“Imagine que você está gravando um filme à moda antiga, então você tem a imagem e o som, e eles estão em dois canais separados.”
Quando uma pessoa revive a memória traumática, ela usa os dois canais. O propranolol tem como alvo um deles — o do aspecto emocional da memória —, inibindo sua reconsolidação e suprimindo a dor.
Sob a influência do medicamento, a recordação será “salva” então pelo cérebro em sua nova versão menos emotiva.
A pesquisa dele sugere que cerca de 70% dos pacientes encontraram alívio após algumas sessões de terapia de reconsolidação.
Brunet colaborou com outros pesquisadores de transtorno do estresse pós-traumático, incluindo o especialista Roger Pitman, da Universidade de Harvard, nos EUA, no estudo do método.
Mais recentemente, ele lançou um programa na França, na sequência dos ataques terroristas em Paris e Nice, em que treinou cerca de 200 médicos na terapia para ajudar no tratamento de vítimas, testemunhas e socorristas.
Até agora, mais de 400 pessoas foram submetidas à terapia como parte do programa no país europeu.
Após os bons resultados na área de estresse pós-traumático, o médico diz que quer ampliar a aplicação do tratamento.
Em 2015, ele voltou sua pesquisa para os corações partidos e as “traições amorosas”, em parceria com Michelle Lonergan, sua ex-aluna de graduação na Universidade McGill, em Montreal.

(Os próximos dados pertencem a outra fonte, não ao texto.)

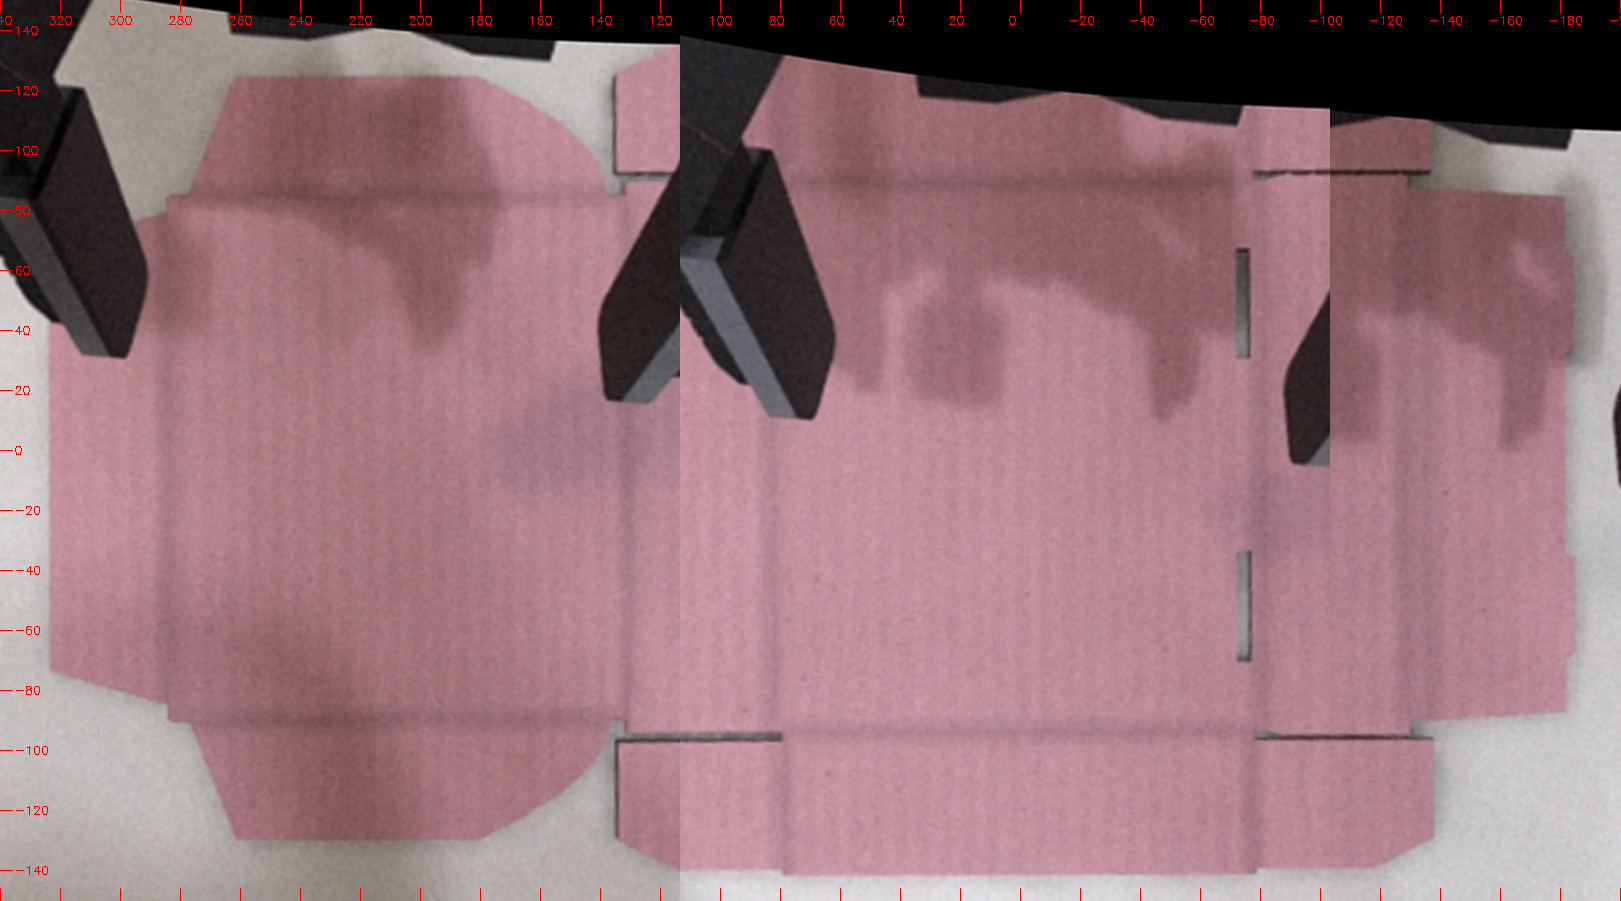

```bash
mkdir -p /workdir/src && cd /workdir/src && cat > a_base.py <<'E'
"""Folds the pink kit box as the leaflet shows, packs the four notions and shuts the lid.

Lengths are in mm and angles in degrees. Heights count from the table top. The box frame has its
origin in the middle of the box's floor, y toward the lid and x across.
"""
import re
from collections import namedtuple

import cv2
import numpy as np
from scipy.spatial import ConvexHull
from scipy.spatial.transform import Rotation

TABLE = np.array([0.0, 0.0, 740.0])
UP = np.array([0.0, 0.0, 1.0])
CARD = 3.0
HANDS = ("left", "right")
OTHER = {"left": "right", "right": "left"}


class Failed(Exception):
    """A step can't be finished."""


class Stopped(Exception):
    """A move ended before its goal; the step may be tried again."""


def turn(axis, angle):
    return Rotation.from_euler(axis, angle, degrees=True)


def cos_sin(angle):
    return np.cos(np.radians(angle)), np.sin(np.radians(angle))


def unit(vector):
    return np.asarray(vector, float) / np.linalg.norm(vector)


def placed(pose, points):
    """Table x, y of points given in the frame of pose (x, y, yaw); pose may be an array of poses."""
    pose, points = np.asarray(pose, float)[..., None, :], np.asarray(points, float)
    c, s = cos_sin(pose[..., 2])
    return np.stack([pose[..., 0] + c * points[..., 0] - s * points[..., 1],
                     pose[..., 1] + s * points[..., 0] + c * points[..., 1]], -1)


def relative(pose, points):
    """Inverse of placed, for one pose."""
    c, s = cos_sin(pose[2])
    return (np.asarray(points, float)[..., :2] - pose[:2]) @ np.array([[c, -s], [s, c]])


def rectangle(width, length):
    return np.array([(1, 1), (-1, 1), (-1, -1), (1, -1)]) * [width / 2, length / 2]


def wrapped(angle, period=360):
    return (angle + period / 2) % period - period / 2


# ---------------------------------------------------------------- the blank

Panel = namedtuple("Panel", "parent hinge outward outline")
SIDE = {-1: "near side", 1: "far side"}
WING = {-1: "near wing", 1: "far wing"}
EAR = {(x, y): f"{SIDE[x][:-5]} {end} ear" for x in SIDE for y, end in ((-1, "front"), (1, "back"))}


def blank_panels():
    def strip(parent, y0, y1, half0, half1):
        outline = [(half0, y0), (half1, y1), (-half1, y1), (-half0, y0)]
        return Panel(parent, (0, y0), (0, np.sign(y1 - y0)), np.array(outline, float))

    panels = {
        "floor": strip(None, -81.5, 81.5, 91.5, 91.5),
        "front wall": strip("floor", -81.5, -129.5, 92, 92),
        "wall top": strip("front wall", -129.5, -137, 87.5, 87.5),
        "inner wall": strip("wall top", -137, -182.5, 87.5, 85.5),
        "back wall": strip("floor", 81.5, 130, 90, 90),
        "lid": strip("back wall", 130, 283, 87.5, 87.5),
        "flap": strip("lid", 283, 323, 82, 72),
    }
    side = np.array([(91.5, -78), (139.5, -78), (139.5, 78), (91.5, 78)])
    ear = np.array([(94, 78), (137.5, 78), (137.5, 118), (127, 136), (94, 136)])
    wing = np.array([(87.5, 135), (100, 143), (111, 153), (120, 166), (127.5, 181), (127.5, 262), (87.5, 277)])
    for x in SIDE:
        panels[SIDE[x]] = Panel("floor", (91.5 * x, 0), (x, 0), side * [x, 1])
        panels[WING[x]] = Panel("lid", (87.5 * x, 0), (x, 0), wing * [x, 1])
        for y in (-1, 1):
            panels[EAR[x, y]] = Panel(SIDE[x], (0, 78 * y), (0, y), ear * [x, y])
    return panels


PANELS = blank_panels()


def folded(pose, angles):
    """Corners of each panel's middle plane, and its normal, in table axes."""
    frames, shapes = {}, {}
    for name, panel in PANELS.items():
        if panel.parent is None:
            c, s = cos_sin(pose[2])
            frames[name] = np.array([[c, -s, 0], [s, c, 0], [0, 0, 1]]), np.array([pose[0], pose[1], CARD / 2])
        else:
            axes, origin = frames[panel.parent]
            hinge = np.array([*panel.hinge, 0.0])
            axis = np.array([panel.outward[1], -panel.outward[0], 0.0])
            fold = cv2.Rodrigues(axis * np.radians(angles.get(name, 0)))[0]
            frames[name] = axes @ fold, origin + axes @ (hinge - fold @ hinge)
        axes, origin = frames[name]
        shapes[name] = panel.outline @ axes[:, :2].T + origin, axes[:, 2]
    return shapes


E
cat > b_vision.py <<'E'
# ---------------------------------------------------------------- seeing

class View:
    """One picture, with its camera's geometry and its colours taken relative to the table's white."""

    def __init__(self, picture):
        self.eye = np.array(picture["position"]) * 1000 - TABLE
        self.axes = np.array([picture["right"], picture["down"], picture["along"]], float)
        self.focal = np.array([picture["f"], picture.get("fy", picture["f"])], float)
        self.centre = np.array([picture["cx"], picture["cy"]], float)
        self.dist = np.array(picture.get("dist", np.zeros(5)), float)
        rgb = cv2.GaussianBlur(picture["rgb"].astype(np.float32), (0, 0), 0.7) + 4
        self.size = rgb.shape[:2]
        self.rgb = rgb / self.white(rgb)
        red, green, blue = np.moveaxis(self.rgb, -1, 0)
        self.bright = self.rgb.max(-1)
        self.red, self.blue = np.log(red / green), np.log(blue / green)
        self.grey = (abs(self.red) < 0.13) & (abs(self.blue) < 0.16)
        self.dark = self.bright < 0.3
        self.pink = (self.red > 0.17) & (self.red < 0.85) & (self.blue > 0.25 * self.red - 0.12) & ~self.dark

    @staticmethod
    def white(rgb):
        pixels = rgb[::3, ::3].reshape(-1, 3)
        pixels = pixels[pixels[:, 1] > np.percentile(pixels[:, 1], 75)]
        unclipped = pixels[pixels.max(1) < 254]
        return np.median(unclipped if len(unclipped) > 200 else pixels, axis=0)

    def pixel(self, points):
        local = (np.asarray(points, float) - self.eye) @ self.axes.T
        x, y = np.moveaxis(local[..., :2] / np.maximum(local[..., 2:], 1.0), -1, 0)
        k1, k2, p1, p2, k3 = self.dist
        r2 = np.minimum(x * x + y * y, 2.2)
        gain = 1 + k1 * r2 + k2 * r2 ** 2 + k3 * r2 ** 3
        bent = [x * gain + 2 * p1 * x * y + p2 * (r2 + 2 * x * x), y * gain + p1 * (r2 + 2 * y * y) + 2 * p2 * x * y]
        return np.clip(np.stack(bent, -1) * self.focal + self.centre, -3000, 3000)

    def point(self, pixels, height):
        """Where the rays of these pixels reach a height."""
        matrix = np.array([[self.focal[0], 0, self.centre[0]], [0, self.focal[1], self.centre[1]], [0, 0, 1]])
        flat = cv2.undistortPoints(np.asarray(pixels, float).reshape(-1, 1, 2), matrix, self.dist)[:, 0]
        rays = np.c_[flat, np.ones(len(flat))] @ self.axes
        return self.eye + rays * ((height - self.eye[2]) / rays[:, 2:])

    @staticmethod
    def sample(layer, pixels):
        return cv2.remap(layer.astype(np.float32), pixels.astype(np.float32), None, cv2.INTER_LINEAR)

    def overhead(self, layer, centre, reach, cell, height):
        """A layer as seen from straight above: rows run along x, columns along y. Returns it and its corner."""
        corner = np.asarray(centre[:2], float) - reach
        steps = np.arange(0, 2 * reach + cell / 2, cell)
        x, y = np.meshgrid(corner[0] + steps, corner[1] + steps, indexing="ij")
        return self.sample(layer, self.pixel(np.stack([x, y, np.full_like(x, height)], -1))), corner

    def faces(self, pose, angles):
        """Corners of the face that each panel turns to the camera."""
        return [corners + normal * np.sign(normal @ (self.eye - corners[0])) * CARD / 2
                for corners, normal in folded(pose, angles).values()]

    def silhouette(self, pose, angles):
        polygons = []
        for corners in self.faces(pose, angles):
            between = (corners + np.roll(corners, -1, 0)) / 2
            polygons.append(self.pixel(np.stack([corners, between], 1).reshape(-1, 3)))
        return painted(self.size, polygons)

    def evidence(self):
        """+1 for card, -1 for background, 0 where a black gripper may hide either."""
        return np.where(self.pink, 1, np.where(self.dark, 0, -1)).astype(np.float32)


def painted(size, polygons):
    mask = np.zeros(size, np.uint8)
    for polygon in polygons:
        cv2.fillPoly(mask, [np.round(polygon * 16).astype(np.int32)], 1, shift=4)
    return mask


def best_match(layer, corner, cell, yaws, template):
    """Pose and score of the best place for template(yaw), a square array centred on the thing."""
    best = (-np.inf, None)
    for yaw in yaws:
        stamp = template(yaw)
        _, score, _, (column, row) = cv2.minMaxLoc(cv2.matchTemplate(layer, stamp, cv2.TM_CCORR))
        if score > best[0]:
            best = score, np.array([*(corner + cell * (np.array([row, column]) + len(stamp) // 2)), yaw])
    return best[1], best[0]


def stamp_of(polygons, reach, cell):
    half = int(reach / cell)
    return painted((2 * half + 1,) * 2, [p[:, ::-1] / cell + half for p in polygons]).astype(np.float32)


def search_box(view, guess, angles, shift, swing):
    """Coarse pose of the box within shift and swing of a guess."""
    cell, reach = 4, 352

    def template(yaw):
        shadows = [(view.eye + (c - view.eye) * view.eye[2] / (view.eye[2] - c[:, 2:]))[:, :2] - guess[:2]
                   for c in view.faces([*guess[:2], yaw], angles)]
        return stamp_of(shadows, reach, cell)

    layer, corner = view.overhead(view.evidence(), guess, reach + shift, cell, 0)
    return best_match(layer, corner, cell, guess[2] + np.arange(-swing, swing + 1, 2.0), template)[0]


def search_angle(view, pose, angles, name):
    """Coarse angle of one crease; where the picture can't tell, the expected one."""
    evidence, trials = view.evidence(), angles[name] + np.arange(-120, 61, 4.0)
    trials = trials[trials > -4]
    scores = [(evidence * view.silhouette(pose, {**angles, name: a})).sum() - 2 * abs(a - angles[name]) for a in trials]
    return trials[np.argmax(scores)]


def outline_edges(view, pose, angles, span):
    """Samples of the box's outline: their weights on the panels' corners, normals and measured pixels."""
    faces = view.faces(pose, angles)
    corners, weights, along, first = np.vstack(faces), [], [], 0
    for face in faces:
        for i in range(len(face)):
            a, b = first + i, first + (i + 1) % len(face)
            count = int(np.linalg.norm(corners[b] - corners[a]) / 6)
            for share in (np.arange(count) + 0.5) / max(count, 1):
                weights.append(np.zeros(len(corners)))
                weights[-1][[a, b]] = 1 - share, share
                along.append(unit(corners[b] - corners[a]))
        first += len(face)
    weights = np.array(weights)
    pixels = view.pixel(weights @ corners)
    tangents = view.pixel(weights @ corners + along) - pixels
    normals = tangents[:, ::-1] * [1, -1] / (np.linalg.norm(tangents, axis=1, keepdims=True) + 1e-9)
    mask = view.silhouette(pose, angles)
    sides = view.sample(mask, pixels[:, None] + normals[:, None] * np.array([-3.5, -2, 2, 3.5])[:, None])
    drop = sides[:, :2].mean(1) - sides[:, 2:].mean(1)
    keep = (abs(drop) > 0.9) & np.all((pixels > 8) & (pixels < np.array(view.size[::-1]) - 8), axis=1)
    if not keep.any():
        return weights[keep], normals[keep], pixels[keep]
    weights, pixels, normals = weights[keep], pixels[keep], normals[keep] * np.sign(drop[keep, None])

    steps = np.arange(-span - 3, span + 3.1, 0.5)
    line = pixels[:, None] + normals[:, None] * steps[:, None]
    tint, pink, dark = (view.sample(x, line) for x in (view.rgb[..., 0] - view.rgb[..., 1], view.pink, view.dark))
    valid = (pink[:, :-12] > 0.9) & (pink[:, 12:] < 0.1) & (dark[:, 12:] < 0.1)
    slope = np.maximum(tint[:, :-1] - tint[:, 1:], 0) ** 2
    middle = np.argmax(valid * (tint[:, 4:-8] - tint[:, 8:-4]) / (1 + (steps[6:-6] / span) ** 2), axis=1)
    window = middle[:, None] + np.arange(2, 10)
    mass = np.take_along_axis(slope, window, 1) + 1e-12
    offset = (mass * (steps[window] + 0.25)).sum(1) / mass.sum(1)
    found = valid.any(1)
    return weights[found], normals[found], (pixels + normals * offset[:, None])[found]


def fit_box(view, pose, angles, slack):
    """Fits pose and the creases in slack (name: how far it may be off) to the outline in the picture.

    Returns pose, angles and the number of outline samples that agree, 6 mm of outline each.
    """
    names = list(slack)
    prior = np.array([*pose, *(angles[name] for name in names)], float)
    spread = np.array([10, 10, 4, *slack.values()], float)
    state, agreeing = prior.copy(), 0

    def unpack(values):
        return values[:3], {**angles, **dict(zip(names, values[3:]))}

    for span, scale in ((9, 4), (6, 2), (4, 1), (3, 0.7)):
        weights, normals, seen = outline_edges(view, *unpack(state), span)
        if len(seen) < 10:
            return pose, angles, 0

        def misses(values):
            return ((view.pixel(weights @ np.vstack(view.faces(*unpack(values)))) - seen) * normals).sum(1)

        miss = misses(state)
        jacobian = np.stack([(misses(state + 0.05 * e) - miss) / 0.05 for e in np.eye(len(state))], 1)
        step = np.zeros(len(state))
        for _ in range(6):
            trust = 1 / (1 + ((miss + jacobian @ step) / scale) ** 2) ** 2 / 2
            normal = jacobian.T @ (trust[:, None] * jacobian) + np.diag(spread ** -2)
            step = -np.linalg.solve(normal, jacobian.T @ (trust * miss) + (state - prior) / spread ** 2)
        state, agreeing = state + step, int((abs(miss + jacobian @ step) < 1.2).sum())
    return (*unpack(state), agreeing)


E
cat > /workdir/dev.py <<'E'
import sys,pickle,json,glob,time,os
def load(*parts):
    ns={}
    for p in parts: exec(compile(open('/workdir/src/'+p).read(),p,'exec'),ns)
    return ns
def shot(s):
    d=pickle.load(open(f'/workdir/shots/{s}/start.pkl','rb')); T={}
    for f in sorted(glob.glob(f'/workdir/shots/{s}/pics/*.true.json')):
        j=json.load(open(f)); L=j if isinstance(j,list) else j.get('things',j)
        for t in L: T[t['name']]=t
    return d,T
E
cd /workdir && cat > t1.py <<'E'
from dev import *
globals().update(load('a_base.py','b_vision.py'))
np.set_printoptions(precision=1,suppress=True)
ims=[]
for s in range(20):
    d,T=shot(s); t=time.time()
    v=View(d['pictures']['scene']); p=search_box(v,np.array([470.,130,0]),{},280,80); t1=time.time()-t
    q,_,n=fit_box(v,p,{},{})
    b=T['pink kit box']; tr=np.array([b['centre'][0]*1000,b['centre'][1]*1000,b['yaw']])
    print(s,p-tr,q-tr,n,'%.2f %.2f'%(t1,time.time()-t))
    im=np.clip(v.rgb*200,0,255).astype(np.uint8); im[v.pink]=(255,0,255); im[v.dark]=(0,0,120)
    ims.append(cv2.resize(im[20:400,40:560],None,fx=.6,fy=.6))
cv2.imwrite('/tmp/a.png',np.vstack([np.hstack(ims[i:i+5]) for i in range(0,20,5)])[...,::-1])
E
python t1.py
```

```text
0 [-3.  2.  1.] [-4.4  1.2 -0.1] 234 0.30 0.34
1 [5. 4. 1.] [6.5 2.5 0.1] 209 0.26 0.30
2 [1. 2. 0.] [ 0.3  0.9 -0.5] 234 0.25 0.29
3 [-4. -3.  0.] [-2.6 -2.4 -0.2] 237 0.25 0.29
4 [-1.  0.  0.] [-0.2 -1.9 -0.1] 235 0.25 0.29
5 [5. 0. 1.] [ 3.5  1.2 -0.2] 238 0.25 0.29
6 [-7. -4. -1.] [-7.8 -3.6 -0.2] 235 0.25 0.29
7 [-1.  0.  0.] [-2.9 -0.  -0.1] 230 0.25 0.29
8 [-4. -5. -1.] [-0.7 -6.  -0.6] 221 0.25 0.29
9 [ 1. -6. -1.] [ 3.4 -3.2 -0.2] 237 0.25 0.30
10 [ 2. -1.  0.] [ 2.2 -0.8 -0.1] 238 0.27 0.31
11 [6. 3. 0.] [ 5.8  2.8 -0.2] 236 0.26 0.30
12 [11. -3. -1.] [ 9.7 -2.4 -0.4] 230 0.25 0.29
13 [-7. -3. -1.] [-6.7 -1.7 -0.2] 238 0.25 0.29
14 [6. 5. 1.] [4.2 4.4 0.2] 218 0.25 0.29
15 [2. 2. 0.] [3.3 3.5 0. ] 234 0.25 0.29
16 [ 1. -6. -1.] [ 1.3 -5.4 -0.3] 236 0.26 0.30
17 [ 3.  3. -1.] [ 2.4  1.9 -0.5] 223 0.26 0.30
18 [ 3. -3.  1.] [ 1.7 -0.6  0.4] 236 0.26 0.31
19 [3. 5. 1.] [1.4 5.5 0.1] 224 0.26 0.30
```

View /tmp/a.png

“Se você olhar para as tragédias gregas, o que elas são? Basicamente, traições”, diz ele.
“É realmente o cerne da experiência humana.”

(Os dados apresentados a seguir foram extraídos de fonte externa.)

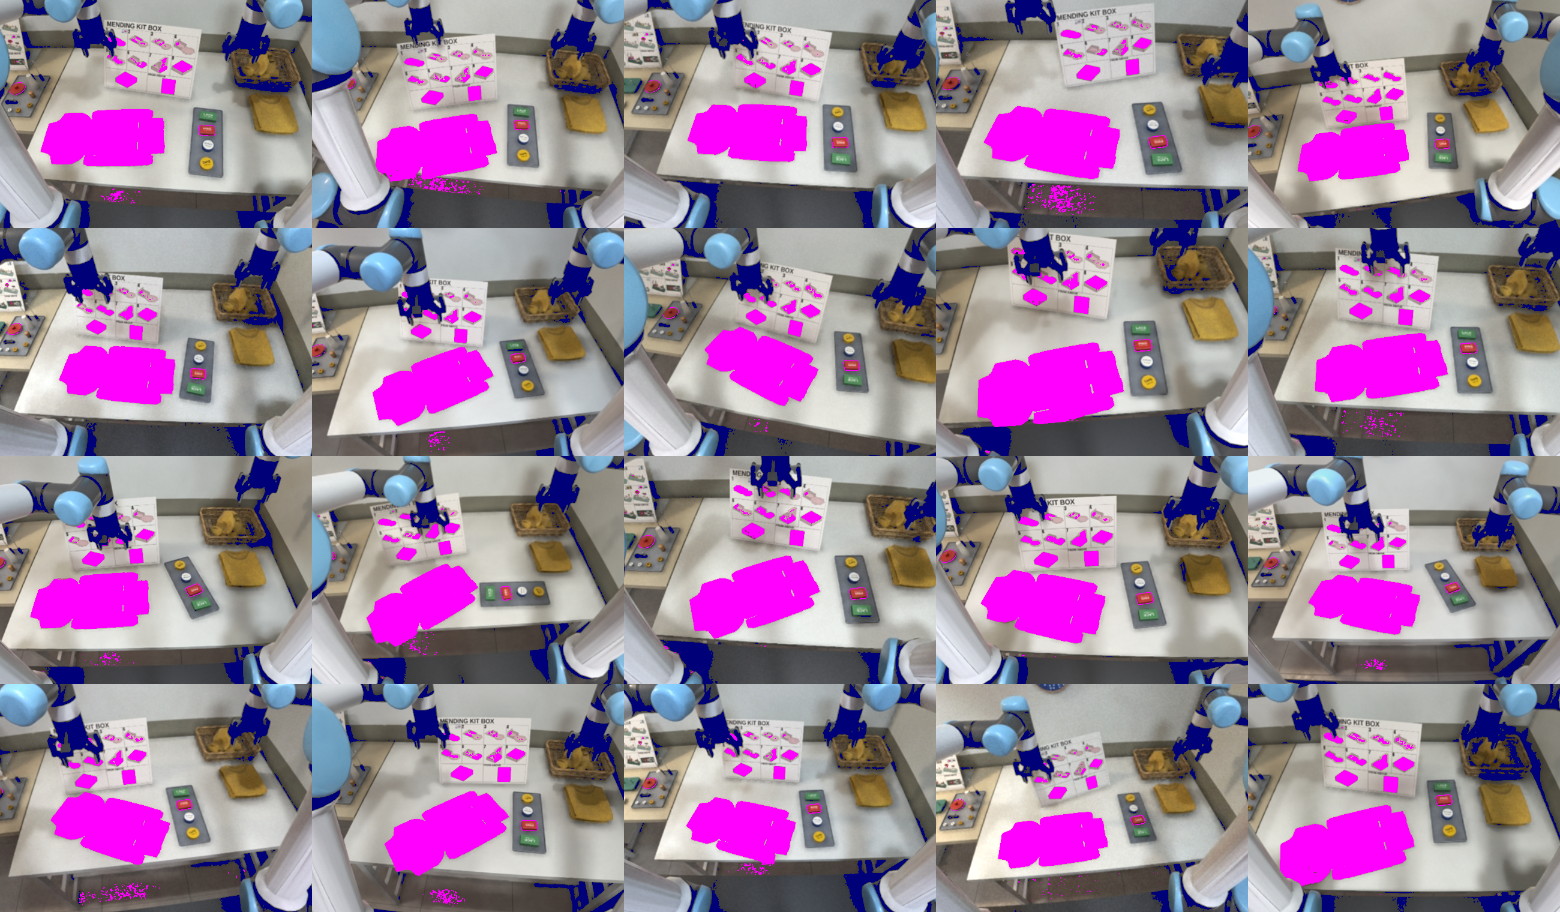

Um término de relacionamento complicado também pode ser tremendamente doloroso, acrescenta ele, e as pessoas podem sentir reações emocionais semelhantes às observadas em sobreviventes de traumas.
Os pacientes que eles recrutaram para o estudo não estavam sofrendo apenas de uma leve decepção amorosa. Havia casos de infidelidade. Alguns foram abandonados repentinamente por alguém que acreditavam ser um parceiro amoroso.

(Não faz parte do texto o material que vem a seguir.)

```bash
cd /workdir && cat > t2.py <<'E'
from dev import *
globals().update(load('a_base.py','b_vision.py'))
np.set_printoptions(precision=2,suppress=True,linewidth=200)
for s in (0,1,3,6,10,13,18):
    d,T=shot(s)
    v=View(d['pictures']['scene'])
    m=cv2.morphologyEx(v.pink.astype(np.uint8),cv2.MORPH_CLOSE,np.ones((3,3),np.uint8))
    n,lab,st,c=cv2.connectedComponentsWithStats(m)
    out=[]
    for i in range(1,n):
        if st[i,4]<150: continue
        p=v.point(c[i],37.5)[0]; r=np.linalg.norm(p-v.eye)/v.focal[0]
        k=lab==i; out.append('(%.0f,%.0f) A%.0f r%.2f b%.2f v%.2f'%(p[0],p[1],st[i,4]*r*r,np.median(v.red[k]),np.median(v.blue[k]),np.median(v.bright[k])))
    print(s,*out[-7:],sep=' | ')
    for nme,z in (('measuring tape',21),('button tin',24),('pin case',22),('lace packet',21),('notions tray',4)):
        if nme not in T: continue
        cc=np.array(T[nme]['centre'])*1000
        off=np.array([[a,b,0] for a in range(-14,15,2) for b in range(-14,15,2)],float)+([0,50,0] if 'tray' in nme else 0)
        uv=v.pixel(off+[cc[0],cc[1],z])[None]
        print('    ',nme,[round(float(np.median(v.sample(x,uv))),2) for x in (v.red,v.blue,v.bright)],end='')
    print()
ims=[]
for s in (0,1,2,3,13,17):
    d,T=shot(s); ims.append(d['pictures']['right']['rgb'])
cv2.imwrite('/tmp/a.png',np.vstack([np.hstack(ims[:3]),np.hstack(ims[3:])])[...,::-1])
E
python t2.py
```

Eles estavam com dificuldade para lidar com a separação e, segundo Brunet, eram pessoas que “não conseguem virar a página, que não conseguem dar a volta por cima.”
“É o que as pessoas estavam dizendo constantemente a elas, o que não ajuda. Mas [seus amigos] estavam identificando o problema.”
Era como se os pacientes estivessem “presos no Dia da Marmota” — uma referência ao filme Feitiço do Tempo, de 1993, em que o personagem de Bill Murray revive o mesmo dia 2 de fevereiro repetidamente — mas, em vez disso, ficavam revivendo obsessivamente as traições dolorosas em suas mentes.
A pesquisa de Brunet e Lonergan mostrou que, assim como no caso do estresse pós-traumático, muitos pacientes que estavam sofrendo por amor sentiram alívio, alguns após uma única sessão de terapia de reconsolidação.
Após cinco sessões, quando leram em voz alta o texto que haviam escrito sobre a traição, tiveram a “impressão de que poderia ter sido escrito por outra pessoa — como a leitura de um romance”.
“Este tratamento se assemelha ao funcionamento normal da memória, como esquecemos gradualmente e viramos a página”, afirma.
Atualmente, o laboratório em que trabalha, em Montreal, está recrutando cerca de 60 pessoas que foram traídas ou sofreram alguma outra forma de decepção amorosa para um novo estudo de terapia de reconsolidação.
Brunet também espera que o escopo da terapia de reconsolidação possa ser expandido ainda mais, sendo usado para tratar fobias, dependência e luto.
“Qualquer tipo de sofrimento que emane de um evento emocional.”